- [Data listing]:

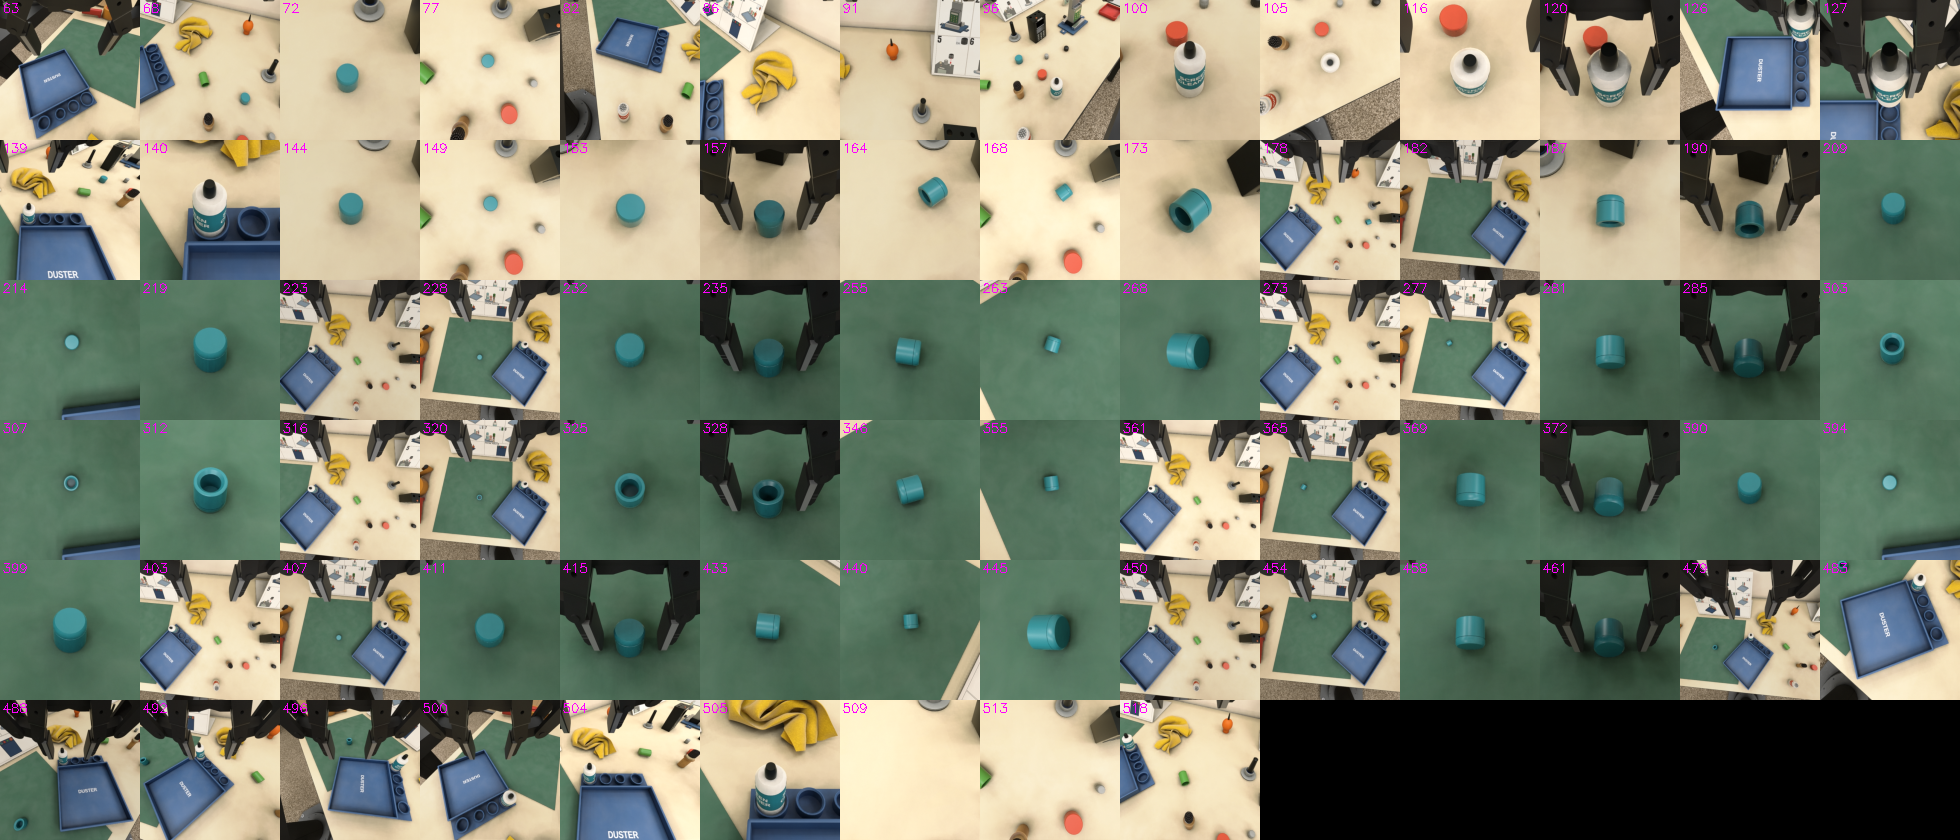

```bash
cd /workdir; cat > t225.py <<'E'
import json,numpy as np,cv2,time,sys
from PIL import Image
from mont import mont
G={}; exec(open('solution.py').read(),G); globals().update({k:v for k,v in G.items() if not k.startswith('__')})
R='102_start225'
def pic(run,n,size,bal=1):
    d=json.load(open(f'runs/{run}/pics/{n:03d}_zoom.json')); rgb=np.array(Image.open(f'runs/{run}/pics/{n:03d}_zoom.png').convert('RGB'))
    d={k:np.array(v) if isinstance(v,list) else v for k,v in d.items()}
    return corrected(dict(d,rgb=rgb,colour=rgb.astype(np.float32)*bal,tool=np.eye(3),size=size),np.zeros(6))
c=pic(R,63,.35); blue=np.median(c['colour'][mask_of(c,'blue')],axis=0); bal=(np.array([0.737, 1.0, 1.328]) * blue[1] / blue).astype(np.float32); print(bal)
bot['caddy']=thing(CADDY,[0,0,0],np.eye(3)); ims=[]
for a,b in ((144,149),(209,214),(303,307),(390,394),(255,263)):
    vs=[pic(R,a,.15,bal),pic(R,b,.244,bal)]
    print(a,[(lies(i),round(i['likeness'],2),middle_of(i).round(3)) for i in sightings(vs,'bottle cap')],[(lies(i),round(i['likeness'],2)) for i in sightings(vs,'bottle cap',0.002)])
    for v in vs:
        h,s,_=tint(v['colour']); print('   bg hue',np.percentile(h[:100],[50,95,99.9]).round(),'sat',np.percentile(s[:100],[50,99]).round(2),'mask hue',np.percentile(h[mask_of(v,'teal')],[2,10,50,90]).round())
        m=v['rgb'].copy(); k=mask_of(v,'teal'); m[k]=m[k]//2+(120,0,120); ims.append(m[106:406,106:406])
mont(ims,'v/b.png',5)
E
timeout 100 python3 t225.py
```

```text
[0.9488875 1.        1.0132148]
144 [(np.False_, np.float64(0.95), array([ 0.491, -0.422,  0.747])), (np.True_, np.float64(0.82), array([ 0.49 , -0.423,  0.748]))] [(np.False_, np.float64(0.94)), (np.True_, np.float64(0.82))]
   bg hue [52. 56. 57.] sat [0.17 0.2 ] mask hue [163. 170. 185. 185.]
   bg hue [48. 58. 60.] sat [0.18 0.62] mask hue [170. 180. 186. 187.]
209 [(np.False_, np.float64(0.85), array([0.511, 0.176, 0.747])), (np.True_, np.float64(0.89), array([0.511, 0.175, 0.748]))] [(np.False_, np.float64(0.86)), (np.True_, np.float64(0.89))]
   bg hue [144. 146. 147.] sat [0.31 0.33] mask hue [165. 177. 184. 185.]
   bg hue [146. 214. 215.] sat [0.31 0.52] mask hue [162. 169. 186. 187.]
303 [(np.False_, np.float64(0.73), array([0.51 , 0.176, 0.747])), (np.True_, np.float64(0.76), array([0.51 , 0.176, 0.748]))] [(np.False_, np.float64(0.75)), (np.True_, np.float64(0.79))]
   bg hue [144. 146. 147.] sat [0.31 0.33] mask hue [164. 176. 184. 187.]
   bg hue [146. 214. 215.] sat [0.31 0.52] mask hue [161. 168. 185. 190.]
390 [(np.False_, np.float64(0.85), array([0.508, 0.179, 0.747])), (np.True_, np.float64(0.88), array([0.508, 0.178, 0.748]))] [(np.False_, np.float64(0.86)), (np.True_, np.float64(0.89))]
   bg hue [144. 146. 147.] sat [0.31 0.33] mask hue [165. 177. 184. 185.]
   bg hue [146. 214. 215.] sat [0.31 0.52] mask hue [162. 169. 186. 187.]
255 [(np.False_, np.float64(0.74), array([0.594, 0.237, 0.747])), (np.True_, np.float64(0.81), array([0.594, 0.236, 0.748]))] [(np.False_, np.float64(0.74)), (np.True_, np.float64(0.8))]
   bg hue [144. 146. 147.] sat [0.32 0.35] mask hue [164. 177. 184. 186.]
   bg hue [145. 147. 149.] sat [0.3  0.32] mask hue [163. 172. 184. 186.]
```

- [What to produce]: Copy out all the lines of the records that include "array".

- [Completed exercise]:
    d=json.load(open(f'runs/{run}/pics/{n:03d}_zoom.json')); rgb=np.array(Image.open(f'runs/{run}/pics/{n:03d}_zoom.png').convert('RGB'))
    d={k:np.array(v) if isinstance(v,list) else v for k,v in d.items()}
c=pic(R,63,.35); blue=np.median(c['colour'][mask_of(c,'blue')],axis=0); bal=(np.array([0.737, 1.0, 1.328]) * blue[1] / blue).astype(np.float32); print(bal)
144 [(np.False_, np.float64(0.95), array([ 0.491, -0.422,  0.747])), (np.True_, np.float64(0.82), array([ 0.49 , -0.423,  0.748]))] [(np.False_, np.float64(0.94)), (np.True_, np.float64(0.82))]
209 [(np.False_, np.float64(0.85), array([0.511, 0.176, 0.747])), (np.True_, np.float64(0.89), array([0.511, 0.175, 0.748]))] [(np.False_, np.float64(0.86)), (np.True_, np.float64(0.89))]
303 [(np.False_, np.float64(0.73), array([0.51 , 0.176, 0.747])), (np.True_, np.float64(0.76), array([0.51 , 0.176, 0.748]))] [(np.False_, np.float64(0.75)), (np.True_, np.float64(0.79))]
390 [(np.False_, np.float64(0.85), array([0.508, 0.179, 0.747])), (np.True_, np.float64(0.88), array([0.508, 0.178, 0.748]))] [(np.False_, np.float64(0.86)), (np.True_, np.float64(0.89))]
255 [(np.False_, np.float64(0.74), array([0.594, 0.237, 0.747])), (np.True_, np.float64(0.81), array([0.594, 0.236, 0.748]))] [(np.False_, np.float64(0.74)), (np.True_, np.float64(0.8))]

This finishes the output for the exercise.